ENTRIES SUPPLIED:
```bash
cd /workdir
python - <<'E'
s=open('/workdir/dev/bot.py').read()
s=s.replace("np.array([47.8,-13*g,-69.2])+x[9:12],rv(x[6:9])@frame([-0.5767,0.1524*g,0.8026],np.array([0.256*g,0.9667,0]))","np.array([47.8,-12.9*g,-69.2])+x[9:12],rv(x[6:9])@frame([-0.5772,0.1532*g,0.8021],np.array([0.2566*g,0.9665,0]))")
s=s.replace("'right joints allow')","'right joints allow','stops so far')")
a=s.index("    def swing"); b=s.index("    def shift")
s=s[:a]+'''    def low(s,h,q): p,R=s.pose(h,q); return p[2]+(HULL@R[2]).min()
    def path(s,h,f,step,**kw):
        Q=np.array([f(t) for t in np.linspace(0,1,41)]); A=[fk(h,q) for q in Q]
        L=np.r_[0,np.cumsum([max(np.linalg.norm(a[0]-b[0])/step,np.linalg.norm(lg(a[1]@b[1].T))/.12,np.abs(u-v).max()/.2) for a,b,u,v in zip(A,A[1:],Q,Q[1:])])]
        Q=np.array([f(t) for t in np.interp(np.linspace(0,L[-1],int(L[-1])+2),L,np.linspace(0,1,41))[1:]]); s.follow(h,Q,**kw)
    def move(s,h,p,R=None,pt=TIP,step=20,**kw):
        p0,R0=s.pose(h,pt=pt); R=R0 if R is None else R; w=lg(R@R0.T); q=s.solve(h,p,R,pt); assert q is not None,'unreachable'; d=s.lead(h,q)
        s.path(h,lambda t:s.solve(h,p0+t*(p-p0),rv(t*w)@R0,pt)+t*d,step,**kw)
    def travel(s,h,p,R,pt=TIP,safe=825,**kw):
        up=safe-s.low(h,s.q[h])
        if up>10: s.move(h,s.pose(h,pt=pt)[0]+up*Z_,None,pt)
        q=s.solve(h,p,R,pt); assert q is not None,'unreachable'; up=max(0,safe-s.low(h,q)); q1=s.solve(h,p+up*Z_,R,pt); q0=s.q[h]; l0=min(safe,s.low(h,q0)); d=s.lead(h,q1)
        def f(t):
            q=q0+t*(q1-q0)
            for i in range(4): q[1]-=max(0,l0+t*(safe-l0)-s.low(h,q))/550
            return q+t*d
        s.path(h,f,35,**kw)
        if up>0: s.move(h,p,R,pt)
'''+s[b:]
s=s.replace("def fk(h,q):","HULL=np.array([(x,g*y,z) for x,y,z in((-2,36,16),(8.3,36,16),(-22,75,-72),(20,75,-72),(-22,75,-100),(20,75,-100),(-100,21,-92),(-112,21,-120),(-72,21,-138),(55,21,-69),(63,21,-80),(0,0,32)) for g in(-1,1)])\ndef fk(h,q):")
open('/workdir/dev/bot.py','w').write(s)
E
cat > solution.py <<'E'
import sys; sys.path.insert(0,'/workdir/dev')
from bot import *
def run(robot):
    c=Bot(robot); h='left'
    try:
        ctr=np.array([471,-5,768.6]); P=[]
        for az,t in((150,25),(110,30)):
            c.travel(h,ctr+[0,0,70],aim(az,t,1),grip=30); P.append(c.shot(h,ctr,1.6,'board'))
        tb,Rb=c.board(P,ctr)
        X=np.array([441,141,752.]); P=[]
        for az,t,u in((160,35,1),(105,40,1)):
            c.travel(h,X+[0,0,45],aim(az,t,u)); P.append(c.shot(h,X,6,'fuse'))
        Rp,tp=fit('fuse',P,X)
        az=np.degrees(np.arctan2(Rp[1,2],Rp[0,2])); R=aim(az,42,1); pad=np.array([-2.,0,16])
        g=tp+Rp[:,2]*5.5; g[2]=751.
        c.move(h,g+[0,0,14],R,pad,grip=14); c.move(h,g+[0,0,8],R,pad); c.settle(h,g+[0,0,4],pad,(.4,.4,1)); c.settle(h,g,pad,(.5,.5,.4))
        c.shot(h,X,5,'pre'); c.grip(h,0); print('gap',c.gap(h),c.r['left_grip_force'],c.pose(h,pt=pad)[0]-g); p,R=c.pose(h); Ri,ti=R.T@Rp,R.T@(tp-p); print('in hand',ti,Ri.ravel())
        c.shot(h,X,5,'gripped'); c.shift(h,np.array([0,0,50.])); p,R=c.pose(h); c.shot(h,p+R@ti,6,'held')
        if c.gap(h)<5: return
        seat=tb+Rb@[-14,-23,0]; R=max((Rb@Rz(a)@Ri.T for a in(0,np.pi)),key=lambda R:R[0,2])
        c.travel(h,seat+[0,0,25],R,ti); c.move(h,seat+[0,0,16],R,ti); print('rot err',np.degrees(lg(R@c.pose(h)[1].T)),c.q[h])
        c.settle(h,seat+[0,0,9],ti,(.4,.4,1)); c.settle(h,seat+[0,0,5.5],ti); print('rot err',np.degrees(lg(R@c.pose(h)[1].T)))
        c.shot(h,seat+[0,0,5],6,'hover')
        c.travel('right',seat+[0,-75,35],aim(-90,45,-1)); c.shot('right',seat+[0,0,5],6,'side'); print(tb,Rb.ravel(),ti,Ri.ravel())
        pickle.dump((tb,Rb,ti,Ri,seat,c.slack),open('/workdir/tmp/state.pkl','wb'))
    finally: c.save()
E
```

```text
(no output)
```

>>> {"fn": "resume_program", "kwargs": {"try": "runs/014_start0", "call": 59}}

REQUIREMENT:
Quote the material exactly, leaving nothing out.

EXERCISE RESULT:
```bash
cd /workdir
python - <<'E'
s=open('/workdir/dev/bot.py').read()
s=s.replace("np.array([47.8,-13*g,-69.2])+x[9:12],rv(x[6:9])@frame([-0.5767,0.1524*g,0.8026],np.array([0.256*g,0.9667,0]))","np.array([47.8,-12.9*g,-69.2])+x[9:12],rv(x[6:9])@frame([-0.5772,0.1532*g,0.8021],np.array([0.2566*g,0.9665,0]))")
s=s.replace("'right joints allow')","'right joints allow','stops so far')")
a=s.index("    def swing"); b=s.index("    def shift")
s=s[:a]+'''    def low(s,h,q): p,R=s.pose(h,q); return p[2]+(HULL@R[2]).min()
    def path(s,h,f,step,**kw):
        Q=np.array([f(t) for t in np.linspace(0,1,41)]); A=[fk(h,q) for q in Q]
        L=np.r_[0,np.cumsum([max(np.linalg.norm(a[0]-b[0])/step,np.linalg.norm(lg(a[1]@b[1].T))/.12,np.abs(u-v).max()/.2) for a,b,u,v in zip(A,A[1:],Q,Q[1:])])]
        Q=np.array([f(t) for t in np.interp(np.linspace(0,L[-1],int(L[-1])+2),L,np.linspace(0,1,41))[1:]]); s.follow(h,Q,**kw)
    def move(s,h,p,R=None,pt=TIP,step=20,**kw):
        p0,R0=s.pose(h,pt=pt); R=R0 if R is None else R; w=lg(R@R0.T); q=s.solve(h,p,R,pt); assert q is not None,'unreachable'; d=s.lead(h,q)
        s.path(h,lambda t:s.solve(h,p0+t*(p-p0),rv(t*w)@R0,pt)+t*d,step,**kw)
    def travel(s,h,p,R,pt=TIP,safe=825,**kw):
        up=safe-s.low(h,s.q[h])
        if up>10: s.move(h,s.pose(h,pt=pt)[0]+up*Z_,None,pt)
        q=s.solve(h,p,R,pt); assert q is not None,'unreachable'; up=max(0,safe-s.low(h,q)); q1=s.solve(h,p+up*Z_,R,pt); q0=s.q[h]; l0=min(safe,s.low(h,q0)); d=s.lead(h,q1)
        def f(t):
            q=q0+t*(q1-q0)
            for i in range(4): q[1]-=max(0,l0+t*(safe-l0)-s.low(h,q))/550
            return q+t*d
        s.path(h,f,35,**kw)
        if up>0: s.move(h,p,R,pt)
'''+s[b:]
s=s.replace("def fk(h,q):","HULL=np.array([(x,g*y,z) for x,y,z in((-2,36,16),(8.3,36,16),(-22,75,-72),(20,75,-72),(-22,75,-100),(20,75,-100),(-100,21,-92),(-112,21,-120),(-72,21,-138),(55,21,-69),(63,21,-80),(0,0,32)) for g in(-1,1)])\ndef fk(h,q):")
open('/workdir/dev/bot.py','w').write(s)
E
cat > solution.py <<'E'
import sys; sys.path.insert(0,'/workdir/dev')
from bot import *
def run(robot):
    c=Bot(robot); h='left'
    try:
        ctr=np.array([471,-5,768.6]); P=[]
        for az,t in((150,25),(110,30)):
            c.travel(h,ctr+[0,0,70],aim(az,t,1),grip=30); P.append(c.shot(h,ctr,1.6,'board'))
        tb,Rb=c.board(P,ctr)
        X=np.array([441,141,752.]); P=[]
        for az,t,u in((160,35,1),(105,40,1)):
            c.travel(h,X+[0,0,45],aim(az,t,u)); P.append(c.shot(h,X,6,'fuse'))
        Rp,tp=fit('fuse',P,X)
        az=np.degrees(np.arctan2(Rp[1,2],Rp[0,2])); R=aim(az,42,1); pad=np.array([-2.,0,16])
        g=tp+Rp[:,2]*5.5; g[2]=751.
        c.move(h,g+[0,0,14],R,pad,grip=14); c.move(h,g+[0,0,8],R,pad); c.settle(h,g+[0,0,4],pad,(.4,.4,1)); c.settle(h,g,pad,(.5,.5,.4))
        c.shot(h,X,5,'pre'); c.grip(h,0); print('gap',c.gap(h),c.r['left_grip_force'],c.pose(h,pt=pad)[0]-g); p,R=c.pose(h); Ri,ti=R.T@Rp,R.T@(tp-p); print('in hand',ti,Ri.ravel())
        c.shot(h,X,5,'gripped'); c.shift(h,np.array([0,0,50.])); p,R=c.pose(h); c.shot(h,p+R@ti,6,'held')
        if c.gap(h)<5: return
        seat=tb+Rb@[-14,-23,0]; R=max((Rb@Rz(a)@Ri.T for a in(0,np.pi)),key=lambda R:R[0,2])
        c.travel(h,seat+[0,0,25],R,ti); c.move(h,seat+[0,0,16],R,ti); print('rot err',np.degrees(lg(R@c.pose(h)[1].T)),c.q[h])
        c.settle(h,seat+[0,0,9],ti,(.4,.4,1)); c.settle(h,seat+[0,0,5.5],ti); print('rot err',np.degrees(lg(R@c.pose(h)[1].T)))
        c.shot(h,seat+[0,0,5],6,'hover')
        c.travel('right',seat+[0,-75,35],aim(-90,45,-1)); c.shot('right',seat+[0,0,5],6,'side'); print(tb,Rb.ravel(),ti,Ri.ravel())
        pickle.dump((tb,Rb,ti,Ri,seat,c.slack),open('/workdir/tmp/state.pkl','wb'))
    finally: c.save()
E
```

```text
(no output)
```

>>> {"fn": "resume_program", "kwargs": {"try": "runs/014_start0", "call": 59}}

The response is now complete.